SME Sales KPI’s — You Cannot Manage What You Cannot Measure
I feel like I have been a stuck record concerning a number of my blog posts to date. The typical way I have ended my posts brings out the accountant in me, but I firmly believe in it. Not only do I believe in it from a marketing point of view, but it extends across an entire business. You simply cannot manage what you cannot measure. It was, therefore, inevitable that I would have to write a blog post on the matter.
“If you can’t quantify it, you can’t change it” — Peter Druker
Peter Drucker, credited with inventing modern business management, is widely regarded as the greatest management thinker of all time, having written 39 books on the subject. “If you can’t quantify it, you can’t change it,” he is quoted as saying. When you consider this quote, you should automatically realise how accurate it is. And you can’t improve at anything until you can calculate it and know the results.
If you don’t measure your performance throughout your business, you can’t improve. Worse still, you have no idea what you should be concentrating on. It’s like you’re lost in a maze, and you have no idea how to get out because you haven’t kept track of where you’ve been.
To date, I have very much been writing about marketing and how it can be adopted by SME’s; therefore, today, I am going to focus on a few KPI’s that SME’s can implement with regard to their sales and marketing. Businesses should keep track of quantifiable metrics and align with the company’s objectives and avoid things you have no control over or metrics that are just for show. A few basic KPI’s that can be used to track and monitor progress are:
1. Revenue Per Client (RPC): A measure of efficiency — is the most common and potentially the easiest KPI to monitor. A straightforward calculation (Revenue divided by the number of clients). Steadily increasing your revenue per client increases your overall profit margin in the long run. Things to consider to increase the metric are: What else would you give your clients for sale besides your current products? What are they looking for? What would be a complementary good or service that would add to the fun without being overbearing?
2. Client Retention Rate (CRR): Long-term profitability depends on client retention (the number of clients you keep). It’s the most critical KPI of them all because it tests how good you’re following through with your brand pledge Marketing campaigns, strategy, messaging, time and expense, as well as continuing sales activities, should all be prioritised. Retain the customers by doing the following: Deliver on what you said you’d do. Ensure that everyone in your business is on board with your vision. Recognise why customers are leaving.
3. Profit Margin (PM): If the cost of generating revenue exceeds the revenue generated, you have a negative profit margin, and your company is doomed. That is unless you are incredibly well-funded and have a lot of cash. If not, take a look at where and how you’re spending your money. What is the fate of your money? Whatever costs are out of your control? — expenses are appropriate and which are not? Which expenses contribute to revenue generation? Don’t forget about the revenue side of the equation. Are you charging a fair price for this or that? Is it time to revise your pricing strategy? Are your shows becoming stale?

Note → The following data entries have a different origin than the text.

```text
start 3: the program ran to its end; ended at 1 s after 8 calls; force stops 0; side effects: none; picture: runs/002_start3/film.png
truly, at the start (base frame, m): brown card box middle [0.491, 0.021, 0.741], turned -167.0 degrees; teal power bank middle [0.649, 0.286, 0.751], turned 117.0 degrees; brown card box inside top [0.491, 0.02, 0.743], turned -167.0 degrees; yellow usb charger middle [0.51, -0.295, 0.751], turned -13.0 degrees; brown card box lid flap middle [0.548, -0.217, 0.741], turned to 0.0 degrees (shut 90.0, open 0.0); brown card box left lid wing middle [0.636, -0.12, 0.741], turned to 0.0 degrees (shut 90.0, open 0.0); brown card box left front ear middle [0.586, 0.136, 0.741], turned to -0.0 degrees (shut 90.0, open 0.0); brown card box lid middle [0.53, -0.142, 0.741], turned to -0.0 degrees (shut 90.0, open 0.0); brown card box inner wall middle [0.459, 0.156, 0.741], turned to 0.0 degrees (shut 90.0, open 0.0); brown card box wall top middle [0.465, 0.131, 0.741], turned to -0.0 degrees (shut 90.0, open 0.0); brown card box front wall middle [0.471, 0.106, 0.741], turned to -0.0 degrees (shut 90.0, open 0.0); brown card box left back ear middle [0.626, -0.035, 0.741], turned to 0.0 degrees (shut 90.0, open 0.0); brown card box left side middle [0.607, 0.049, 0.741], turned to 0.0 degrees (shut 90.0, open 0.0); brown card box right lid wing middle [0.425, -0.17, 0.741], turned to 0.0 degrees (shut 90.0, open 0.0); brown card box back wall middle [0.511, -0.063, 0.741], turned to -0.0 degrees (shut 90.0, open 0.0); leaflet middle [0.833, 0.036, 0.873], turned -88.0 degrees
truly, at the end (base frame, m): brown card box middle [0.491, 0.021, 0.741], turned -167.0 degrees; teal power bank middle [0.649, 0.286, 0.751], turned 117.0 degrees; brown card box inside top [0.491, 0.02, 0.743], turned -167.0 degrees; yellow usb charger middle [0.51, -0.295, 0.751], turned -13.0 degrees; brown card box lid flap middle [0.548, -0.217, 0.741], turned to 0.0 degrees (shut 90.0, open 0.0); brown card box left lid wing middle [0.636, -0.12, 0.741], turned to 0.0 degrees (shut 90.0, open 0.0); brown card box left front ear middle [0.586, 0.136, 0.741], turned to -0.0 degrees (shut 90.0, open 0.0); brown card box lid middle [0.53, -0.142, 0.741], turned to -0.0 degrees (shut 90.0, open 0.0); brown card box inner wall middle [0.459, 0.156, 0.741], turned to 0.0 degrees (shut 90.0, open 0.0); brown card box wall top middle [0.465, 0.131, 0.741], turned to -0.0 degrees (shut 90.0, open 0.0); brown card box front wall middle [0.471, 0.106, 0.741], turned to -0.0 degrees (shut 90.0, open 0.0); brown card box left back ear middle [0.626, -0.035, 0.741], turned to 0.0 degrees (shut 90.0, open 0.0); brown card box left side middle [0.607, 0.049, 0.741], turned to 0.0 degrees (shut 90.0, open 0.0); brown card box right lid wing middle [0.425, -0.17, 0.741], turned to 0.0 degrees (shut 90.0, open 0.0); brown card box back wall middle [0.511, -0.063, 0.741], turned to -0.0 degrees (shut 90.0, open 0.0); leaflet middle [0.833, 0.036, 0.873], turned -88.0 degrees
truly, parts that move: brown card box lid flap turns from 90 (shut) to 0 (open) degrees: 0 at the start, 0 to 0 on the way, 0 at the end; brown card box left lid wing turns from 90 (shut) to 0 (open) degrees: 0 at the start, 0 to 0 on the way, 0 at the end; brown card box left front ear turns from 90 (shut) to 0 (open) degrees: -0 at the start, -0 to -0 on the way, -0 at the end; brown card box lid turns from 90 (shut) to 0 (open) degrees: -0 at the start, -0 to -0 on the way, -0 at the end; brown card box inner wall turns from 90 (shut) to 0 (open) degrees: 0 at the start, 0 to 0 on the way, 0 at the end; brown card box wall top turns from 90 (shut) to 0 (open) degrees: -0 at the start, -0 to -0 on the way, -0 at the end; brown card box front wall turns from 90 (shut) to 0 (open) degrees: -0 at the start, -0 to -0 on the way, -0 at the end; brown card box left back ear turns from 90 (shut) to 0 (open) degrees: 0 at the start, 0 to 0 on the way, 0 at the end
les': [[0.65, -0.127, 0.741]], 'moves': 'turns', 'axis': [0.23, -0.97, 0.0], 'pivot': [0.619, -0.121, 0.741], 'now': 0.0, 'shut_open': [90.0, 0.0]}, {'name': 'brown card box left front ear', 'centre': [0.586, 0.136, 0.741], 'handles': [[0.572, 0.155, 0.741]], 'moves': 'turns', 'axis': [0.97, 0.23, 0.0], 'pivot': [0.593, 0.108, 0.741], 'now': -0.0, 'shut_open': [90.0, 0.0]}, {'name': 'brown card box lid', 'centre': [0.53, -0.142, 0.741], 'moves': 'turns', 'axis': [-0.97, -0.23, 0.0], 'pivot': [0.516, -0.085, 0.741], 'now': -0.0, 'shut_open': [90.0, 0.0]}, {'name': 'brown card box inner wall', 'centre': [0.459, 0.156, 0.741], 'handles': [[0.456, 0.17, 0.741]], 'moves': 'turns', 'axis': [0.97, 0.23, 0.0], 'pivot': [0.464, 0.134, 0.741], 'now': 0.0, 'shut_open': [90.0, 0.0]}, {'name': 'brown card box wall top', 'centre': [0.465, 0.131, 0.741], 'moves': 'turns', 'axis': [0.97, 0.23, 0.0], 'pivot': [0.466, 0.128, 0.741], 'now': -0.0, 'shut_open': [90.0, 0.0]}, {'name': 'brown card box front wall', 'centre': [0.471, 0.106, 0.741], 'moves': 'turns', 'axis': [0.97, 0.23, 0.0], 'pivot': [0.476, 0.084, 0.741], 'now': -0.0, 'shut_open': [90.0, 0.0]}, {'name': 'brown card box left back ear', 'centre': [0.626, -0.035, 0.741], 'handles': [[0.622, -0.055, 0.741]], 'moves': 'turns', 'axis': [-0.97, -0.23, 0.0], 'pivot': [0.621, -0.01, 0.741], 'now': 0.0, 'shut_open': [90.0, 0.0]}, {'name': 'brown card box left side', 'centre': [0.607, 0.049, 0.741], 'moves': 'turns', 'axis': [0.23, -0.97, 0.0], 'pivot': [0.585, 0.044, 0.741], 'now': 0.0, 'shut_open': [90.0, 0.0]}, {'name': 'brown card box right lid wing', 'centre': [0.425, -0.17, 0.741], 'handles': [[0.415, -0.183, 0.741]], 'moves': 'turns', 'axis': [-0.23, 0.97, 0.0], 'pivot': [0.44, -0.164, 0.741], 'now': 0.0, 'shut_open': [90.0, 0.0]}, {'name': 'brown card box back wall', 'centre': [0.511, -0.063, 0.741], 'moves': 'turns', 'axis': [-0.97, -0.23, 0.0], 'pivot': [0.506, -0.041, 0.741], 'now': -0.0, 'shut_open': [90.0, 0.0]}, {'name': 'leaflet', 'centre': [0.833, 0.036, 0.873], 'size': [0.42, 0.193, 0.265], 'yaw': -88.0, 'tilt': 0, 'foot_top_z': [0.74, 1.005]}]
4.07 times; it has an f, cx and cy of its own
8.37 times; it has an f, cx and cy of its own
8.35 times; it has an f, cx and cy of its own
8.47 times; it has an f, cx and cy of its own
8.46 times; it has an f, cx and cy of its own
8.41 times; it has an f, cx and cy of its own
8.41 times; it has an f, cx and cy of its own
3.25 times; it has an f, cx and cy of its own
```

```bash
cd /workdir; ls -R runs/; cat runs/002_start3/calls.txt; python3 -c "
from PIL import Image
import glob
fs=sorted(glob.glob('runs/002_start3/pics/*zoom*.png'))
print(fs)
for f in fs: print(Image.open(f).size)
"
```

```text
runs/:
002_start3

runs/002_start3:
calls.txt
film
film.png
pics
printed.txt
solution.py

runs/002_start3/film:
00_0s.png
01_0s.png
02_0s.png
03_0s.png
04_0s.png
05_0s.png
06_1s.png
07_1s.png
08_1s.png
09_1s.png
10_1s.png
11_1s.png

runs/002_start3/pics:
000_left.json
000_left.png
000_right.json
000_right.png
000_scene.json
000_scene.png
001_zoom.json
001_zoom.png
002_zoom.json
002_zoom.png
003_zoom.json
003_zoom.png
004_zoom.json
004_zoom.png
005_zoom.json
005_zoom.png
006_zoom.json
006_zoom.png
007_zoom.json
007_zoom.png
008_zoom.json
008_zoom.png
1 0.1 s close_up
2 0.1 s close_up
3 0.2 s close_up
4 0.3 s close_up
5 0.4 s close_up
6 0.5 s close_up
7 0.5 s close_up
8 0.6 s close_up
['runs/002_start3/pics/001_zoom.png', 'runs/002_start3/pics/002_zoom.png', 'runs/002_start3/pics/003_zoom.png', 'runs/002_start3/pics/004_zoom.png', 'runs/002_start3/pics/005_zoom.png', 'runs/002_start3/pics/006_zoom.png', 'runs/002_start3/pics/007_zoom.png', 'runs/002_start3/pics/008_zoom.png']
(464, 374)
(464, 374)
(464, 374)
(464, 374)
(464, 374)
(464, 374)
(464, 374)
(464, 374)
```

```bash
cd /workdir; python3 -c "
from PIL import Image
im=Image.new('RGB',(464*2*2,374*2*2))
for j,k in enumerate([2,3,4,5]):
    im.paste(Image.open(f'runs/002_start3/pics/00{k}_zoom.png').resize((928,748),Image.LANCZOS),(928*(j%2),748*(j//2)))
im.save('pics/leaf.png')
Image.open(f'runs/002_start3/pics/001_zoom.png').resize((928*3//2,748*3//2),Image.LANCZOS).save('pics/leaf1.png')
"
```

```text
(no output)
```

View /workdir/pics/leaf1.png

4. Web Traffic Sources: The metric calculates which traffic sources bring visitors to your site and compares them. Direct, referral and search are the three primary traffic sources, but your website may also receive traffic from campaigns such as banner advertising or paid search. Consider analysing the number of target completions from each traffic source in addition to evaluating the number of visitors from each traffic source. This metric will also show you where to deploy your capital for the most effective marketing campaigns.
There is a multitude of information online and plenty of websites with a variety of KPI’s available. Whichever KPI’s you choose to make use of, ensure that they are applied consistently, and that team members know how to calculate them and influence or improve them. In many instances, companies have fantastic metrics and KPI’s that show all these beautiful things that the business does. Still, employees do not understand them and cannot effectively implement changes that will positively affect change.
The Myth
I feel the accountant in me cannot post something on the principle of you cannot manage what you cannot measure without addressing the fact that there are several posts online that this statement is not true or a myth. Dreamed up by the corporate dogma and indoctrinated in employees for the past few decades. These lovey-dovey individuals like to believe that the vast majority of essential things cannot be measured.
I am no psychologist, but people measure everything they do; it is in our DNA. It might be as simple as comparing the price of the tomatoes per kilogram you are buying at an organic market or checking how your retirement annuity is performing and whether you need to invest in different markets. We measure, study, calculate, what we need to do, how and when we need to do it. These may not be formal business KPI’s, but they are your own personal measurement tools, and they help you decide where you are and how you need to go forward. They exist, whether you like it or not.
Businesses in the past have definitely focused on the numbers and will probably continue to in the future. You, unfortunately, can not entice investors on airy-fairy hopes and dreams, with no figures to back up your ideas. I concede that people and human capital are complicated to measure, which is very subjective, and that no two individuals are alike. Still, managers and leaders constantly measure performance, be it formal or informal. While sometimes you cannot place a number on something, that personal “feeling” is a measurement.
The fact of the matter is numbers within a business are a historical reflection of what the company has achieved, and the only way to gauge how you are improving is to compare the numbers. The fact remains, you cannot manage what you cannot measure.